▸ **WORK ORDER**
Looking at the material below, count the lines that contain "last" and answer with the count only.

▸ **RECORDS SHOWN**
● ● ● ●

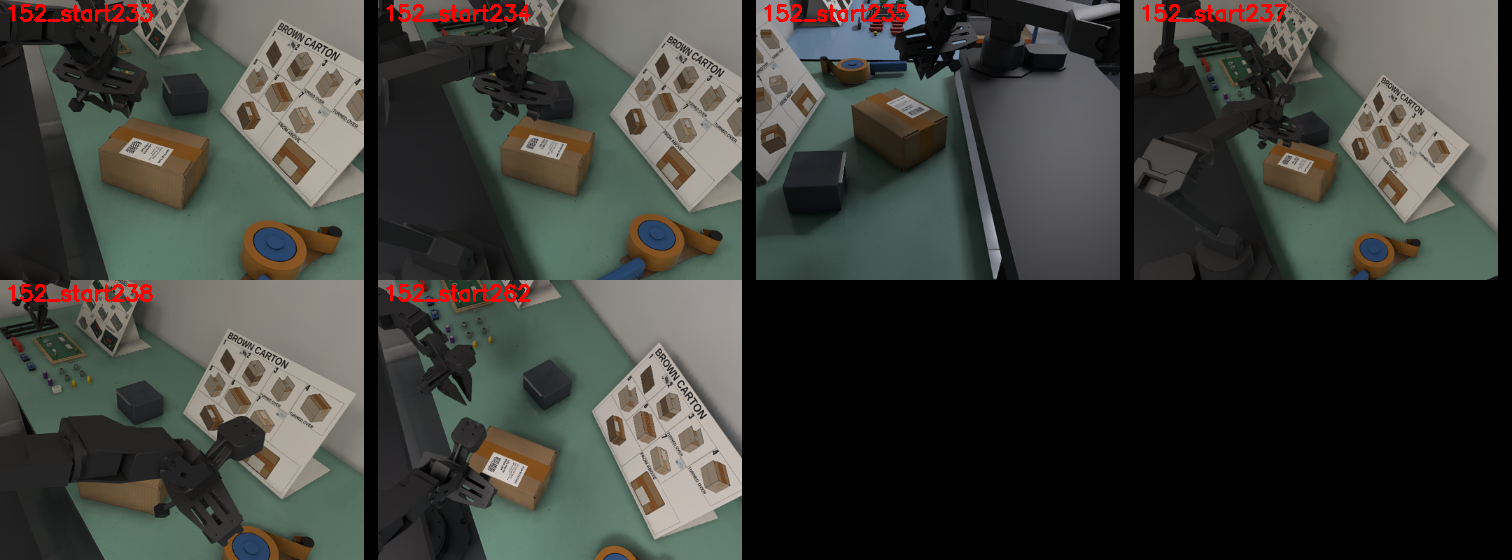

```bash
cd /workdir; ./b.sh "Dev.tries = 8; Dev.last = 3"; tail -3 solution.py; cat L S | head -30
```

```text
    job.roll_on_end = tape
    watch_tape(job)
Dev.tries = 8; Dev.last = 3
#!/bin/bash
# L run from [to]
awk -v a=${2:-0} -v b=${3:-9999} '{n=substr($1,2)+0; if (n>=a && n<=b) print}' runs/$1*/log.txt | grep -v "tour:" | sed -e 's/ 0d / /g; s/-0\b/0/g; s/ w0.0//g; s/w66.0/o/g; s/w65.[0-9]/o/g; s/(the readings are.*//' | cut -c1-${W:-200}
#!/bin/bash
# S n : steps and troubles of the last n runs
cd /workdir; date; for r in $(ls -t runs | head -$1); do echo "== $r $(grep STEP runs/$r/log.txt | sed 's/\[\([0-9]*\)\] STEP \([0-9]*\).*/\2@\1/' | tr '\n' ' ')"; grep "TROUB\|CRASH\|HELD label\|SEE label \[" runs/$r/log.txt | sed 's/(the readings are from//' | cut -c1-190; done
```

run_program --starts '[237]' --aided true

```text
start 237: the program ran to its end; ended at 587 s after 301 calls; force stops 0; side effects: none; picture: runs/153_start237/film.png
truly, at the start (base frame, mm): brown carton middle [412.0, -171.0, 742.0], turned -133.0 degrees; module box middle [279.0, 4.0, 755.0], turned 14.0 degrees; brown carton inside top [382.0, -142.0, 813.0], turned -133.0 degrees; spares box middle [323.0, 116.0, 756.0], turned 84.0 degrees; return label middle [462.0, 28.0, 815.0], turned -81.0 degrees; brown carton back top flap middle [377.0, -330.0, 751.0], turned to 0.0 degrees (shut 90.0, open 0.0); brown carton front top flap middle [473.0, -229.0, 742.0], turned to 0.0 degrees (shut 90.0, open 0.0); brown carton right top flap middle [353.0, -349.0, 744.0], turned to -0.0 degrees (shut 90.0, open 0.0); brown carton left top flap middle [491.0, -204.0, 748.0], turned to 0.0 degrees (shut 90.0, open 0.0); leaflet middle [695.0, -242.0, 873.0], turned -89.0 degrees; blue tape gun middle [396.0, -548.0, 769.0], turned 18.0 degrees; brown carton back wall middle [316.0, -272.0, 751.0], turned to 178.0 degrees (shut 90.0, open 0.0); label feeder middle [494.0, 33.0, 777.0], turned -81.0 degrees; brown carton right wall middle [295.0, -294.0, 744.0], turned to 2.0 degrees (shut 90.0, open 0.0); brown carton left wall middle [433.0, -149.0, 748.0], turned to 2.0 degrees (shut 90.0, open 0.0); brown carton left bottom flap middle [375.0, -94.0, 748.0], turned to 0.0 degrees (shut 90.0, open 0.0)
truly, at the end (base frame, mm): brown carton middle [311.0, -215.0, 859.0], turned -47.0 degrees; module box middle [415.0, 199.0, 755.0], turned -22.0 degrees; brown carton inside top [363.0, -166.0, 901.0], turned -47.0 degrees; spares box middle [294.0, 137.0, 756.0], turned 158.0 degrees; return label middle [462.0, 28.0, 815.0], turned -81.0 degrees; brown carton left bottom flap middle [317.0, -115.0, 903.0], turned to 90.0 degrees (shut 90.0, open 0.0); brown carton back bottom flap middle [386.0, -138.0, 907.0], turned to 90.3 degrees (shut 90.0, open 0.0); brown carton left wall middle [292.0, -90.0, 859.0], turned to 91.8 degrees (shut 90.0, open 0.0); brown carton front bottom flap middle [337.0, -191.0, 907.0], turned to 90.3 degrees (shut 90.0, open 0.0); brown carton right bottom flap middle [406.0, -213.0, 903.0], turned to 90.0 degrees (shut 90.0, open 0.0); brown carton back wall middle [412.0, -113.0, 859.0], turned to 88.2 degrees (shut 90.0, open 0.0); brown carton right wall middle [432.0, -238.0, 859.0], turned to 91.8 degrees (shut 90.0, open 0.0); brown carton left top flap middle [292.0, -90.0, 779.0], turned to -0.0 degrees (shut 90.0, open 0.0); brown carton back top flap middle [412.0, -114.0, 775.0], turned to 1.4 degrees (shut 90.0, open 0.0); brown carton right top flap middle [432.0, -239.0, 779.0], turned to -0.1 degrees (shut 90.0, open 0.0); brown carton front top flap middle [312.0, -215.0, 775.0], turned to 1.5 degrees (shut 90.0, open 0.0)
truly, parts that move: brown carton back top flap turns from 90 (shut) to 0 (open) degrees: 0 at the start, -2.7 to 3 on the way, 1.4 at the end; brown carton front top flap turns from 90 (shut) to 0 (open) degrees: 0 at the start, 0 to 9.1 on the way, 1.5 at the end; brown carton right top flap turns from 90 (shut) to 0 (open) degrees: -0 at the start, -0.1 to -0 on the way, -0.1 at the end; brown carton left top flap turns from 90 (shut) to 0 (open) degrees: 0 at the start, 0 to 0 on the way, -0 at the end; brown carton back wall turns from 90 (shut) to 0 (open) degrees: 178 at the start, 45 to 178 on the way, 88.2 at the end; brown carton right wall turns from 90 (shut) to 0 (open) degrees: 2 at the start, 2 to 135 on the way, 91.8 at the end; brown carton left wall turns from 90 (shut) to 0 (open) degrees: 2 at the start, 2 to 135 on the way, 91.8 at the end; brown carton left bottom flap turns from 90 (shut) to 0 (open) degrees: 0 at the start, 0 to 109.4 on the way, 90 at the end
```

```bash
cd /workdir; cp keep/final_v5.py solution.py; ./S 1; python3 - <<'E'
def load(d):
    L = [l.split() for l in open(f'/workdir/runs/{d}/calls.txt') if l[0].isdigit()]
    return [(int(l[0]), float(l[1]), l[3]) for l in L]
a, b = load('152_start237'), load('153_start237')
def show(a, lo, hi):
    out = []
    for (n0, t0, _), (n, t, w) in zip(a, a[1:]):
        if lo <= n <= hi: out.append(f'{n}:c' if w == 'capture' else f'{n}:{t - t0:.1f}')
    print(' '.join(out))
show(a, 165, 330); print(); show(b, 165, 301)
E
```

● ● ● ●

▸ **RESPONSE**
3